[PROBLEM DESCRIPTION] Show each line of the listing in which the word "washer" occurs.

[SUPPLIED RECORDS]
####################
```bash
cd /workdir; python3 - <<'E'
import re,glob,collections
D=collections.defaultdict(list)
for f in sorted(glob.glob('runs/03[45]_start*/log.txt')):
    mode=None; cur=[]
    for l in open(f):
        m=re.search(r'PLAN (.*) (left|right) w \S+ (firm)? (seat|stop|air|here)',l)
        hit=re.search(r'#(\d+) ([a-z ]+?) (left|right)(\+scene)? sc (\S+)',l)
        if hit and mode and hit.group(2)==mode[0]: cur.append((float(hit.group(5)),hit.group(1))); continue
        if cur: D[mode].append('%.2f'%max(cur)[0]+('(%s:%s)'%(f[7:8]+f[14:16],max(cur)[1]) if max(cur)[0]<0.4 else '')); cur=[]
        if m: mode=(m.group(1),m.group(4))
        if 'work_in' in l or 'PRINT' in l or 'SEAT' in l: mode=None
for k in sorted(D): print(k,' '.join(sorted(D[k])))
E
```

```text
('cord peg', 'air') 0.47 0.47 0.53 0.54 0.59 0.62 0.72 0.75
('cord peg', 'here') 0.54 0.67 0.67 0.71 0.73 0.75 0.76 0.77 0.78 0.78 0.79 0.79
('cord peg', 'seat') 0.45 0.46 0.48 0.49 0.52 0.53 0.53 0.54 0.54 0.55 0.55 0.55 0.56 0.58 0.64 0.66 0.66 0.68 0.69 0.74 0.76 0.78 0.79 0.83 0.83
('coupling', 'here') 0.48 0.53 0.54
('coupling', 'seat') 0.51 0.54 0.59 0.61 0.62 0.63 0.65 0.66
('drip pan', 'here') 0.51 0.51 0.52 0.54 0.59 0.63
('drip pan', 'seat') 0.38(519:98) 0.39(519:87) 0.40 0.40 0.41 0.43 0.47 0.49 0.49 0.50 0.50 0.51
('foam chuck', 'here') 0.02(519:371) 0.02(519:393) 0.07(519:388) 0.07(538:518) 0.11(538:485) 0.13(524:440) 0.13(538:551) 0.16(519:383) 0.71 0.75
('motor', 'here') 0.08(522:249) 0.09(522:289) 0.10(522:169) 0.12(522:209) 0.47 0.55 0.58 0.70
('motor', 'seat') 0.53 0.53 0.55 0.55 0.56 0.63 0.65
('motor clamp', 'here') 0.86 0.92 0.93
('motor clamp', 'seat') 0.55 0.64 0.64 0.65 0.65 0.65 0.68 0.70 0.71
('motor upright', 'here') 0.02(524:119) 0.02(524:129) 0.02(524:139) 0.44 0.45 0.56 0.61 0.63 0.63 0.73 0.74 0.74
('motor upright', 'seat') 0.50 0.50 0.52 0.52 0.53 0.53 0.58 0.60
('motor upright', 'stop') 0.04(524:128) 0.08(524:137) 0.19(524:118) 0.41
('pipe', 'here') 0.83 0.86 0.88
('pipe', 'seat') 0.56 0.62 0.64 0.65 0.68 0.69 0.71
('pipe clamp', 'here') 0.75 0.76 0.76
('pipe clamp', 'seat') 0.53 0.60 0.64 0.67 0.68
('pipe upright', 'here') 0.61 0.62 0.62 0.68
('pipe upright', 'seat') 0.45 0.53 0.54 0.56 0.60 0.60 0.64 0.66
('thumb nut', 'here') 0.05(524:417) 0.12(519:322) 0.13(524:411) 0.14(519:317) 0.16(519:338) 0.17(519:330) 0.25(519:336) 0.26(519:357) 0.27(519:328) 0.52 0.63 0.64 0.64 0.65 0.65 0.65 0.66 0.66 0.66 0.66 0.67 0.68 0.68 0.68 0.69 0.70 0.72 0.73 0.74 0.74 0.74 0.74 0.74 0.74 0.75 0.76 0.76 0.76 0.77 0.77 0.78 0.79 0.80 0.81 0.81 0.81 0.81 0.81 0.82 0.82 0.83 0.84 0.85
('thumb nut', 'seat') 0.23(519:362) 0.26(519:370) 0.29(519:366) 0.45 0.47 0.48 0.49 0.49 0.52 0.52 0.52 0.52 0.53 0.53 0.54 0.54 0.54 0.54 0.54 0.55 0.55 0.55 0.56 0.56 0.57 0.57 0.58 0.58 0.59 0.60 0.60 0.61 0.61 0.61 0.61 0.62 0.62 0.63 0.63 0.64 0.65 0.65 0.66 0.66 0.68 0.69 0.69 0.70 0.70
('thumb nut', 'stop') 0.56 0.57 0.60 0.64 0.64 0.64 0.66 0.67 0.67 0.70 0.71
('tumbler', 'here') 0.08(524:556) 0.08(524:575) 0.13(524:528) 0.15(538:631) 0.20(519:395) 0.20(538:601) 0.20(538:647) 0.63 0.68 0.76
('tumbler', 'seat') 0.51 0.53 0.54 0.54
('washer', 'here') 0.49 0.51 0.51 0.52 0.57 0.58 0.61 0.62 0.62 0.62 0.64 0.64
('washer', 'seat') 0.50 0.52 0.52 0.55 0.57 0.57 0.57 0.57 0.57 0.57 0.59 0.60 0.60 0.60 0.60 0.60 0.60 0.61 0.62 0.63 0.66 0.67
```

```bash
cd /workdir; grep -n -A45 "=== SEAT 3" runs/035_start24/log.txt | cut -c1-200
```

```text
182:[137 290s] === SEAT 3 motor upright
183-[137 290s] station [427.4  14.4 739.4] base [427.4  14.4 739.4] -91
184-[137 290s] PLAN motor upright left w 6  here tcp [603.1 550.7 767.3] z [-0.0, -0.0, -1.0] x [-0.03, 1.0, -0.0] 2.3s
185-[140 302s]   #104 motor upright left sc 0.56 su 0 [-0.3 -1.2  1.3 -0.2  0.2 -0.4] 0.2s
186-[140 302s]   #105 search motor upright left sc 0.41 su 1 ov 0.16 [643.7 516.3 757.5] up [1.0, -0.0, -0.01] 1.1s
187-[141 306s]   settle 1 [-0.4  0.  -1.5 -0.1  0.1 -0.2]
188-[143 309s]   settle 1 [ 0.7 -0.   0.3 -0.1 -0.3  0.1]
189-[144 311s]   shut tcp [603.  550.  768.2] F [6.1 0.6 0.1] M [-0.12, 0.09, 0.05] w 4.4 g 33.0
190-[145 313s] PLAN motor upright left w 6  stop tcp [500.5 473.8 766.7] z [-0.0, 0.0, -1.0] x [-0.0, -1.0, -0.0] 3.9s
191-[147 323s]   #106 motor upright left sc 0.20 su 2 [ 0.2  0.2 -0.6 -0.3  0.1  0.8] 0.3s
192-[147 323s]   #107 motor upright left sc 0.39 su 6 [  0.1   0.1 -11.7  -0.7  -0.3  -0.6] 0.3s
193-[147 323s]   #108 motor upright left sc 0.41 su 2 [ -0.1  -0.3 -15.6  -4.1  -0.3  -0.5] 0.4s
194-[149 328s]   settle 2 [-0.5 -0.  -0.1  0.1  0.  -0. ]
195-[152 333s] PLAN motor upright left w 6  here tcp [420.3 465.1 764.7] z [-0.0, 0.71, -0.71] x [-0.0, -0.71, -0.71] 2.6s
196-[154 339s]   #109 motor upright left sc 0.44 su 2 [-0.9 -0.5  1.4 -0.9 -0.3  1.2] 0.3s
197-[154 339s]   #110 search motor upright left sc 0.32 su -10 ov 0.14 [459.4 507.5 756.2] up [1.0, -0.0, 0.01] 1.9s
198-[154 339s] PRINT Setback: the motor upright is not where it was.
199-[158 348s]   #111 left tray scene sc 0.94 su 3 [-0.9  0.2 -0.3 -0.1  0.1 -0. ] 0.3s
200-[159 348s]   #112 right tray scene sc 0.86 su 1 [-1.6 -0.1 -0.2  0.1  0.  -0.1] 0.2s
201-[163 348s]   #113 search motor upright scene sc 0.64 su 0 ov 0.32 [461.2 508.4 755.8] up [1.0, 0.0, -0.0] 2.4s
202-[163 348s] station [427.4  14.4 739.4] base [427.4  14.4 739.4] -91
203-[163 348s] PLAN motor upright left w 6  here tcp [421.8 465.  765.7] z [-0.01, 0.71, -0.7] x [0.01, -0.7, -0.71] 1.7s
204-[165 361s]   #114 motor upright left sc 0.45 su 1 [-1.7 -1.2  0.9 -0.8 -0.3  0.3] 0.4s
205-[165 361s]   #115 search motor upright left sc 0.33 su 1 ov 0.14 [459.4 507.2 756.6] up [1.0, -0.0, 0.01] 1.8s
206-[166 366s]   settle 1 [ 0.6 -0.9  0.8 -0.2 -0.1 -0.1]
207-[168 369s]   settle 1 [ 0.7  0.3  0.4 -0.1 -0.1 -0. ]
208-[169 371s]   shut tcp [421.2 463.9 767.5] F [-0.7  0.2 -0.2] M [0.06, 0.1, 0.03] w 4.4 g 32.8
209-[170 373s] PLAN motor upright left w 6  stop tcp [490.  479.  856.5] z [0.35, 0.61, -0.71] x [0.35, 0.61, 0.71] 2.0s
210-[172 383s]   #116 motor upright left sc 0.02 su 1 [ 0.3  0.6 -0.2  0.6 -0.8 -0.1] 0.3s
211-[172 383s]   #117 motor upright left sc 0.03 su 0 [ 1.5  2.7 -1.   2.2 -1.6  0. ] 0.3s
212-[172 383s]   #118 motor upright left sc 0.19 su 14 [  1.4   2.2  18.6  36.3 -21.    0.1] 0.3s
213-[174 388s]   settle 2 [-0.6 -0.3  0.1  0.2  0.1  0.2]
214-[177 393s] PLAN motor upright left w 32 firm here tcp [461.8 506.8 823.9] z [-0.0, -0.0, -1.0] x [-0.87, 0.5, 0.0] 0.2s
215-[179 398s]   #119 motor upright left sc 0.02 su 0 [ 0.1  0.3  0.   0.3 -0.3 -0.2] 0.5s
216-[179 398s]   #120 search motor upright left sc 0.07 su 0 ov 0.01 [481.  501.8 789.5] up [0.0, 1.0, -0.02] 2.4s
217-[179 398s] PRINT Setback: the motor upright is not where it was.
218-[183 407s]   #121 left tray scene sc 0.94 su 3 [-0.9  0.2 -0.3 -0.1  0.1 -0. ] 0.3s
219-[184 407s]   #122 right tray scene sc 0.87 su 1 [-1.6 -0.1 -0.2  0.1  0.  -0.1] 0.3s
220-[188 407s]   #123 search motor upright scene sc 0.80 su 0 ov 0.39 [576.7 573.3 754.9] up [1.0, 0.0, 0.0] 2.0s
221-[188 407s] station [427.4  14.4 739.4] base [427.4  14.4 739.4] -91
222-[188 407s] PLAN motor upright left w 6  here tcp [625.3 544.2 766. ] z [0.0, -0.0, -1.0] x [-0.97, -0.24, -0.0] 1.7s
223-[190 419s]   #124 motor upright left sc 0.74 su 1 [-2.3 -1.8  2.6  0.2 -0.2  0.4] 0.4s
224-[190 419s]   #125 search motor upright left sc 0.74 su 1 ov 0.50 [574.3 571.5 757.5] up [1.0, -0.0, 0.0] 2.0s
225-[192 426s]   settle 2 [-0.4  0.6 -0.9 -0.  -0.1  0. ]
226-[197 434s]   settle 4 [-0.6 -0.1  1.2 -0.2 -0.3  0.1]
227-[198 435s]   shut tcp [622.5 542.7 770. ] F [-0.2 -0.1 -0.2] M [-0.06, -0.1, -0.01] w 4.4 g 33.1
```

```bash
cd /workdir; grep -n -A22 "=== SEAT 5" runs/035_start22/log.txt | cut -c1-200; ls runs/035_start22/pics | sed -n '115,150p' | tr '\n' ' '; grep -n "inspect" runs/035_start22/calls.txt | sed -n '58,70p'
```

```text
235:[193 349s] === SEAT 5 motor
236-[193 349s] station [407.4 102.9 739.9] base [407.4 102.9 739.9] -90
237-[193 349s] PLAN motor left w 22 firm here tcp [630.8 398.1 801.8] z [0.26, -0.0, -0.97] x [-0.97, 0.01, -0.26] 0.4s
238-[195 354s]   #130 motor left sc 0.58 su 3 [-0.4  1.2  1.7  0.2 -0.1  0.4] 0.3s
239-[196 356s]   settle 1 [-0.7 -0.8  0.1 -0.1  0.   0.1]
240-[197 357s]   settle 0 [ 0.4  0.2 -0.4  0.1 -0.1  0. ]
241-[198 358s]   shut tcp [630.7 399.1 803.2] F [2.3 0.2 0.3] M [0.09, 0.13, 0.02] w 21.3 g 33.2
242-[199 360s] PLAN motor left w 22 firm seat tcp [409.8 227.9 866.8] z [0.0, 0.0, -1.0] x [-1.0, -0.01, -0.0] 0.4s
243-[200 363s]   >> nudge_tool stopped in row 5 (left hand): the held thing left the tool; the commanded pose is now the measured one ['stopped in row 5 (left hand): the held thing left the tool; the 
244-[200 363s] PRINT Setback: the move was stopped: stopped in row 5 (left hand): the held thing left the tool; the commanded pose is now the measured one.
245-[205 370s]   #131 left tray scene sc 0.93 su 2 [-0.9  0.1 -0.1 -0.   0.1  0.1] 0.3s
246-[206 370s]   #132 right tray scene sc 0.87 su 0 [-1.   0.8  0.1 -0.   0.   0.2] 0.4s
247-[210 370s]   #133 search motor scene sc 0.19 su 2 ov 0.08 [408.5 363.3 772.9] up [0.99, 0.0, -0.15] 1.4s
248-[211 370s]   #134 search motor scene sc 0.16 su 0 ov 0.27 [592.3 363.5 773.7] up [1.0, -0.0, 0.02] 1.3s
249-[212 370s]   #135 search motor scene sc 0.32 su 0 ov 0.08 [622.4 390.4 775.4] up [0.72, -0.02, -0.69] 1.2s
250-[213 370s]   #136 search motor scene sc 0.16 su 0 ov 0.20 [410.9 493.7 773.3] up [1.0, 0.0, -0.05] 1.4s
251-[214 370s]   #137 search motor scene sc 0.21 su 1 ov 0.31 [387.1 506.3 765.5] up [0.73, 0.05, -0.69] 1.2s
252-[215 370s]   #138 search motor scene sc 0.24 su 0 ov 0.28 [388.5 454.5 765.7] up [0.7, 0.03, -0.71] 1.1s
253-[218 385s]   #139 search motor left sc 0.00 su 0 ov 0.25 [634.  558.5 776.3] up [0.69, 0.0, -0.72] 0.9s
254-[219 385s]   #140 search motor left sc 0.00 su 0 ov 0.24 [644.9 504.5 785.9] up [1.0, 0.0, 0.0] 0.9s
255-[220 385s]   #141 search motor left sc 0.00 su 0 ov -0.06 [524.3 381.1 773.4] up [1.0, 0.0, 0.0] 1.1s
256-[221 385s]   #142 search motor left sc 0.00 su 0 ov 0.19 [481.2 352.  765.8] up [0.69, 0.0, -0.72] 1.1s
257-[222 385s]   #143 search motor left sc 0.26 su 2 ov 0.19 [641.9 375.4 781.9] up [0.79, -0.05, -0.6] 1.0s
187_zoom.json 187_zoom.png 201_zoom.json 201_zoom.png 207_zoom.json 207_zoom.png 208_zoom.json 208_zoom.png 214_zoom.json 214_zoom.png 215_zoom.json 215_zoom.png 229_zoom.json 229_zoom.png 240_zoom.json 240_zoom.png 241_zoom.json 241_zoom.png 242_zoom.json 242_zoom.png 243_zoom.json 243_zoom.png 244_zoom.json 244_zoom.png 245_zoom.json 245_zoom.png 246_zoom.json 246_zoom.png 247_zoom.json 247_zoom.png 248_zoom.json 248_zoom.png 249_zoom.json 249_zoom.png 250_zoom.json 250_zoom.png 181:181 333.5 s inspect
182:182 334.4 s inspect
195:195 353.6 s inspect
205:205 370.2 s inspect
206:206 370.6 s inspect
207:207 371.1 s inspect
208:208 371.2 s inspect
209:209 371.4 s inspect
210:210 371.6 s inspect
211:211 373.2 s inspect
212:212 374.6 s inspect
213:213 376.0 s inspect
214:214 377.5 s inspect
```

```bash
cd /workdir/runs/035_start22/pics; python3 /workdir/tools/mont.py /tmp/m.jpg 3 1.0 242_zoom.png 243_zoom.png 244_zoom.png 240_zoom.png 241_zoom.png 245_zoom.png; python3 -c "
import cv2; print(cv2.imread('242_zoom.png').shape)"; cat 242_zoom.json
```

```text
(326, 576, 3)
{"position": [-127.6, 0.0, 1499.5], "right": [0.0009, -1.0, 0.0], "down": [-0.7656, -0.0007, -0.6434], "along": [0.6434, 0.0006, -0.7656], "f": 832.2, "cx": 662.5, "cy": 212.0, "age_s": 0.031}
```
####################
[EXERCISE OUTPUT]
('washer', 'here') 0.49 0.51 0.51 0.52 0.57 0.58 0.61 0.62 0.62 0.62 0.64 0.64
('washer', 'seat') 0.50 0.52 0.52 0.55 0.57 0.57 0.57 0.57 0.57 0.57 0.59 0.60 0.60 0.60 0.60 0.60 0.60 0.61 0.62 0.63 0.66 0.67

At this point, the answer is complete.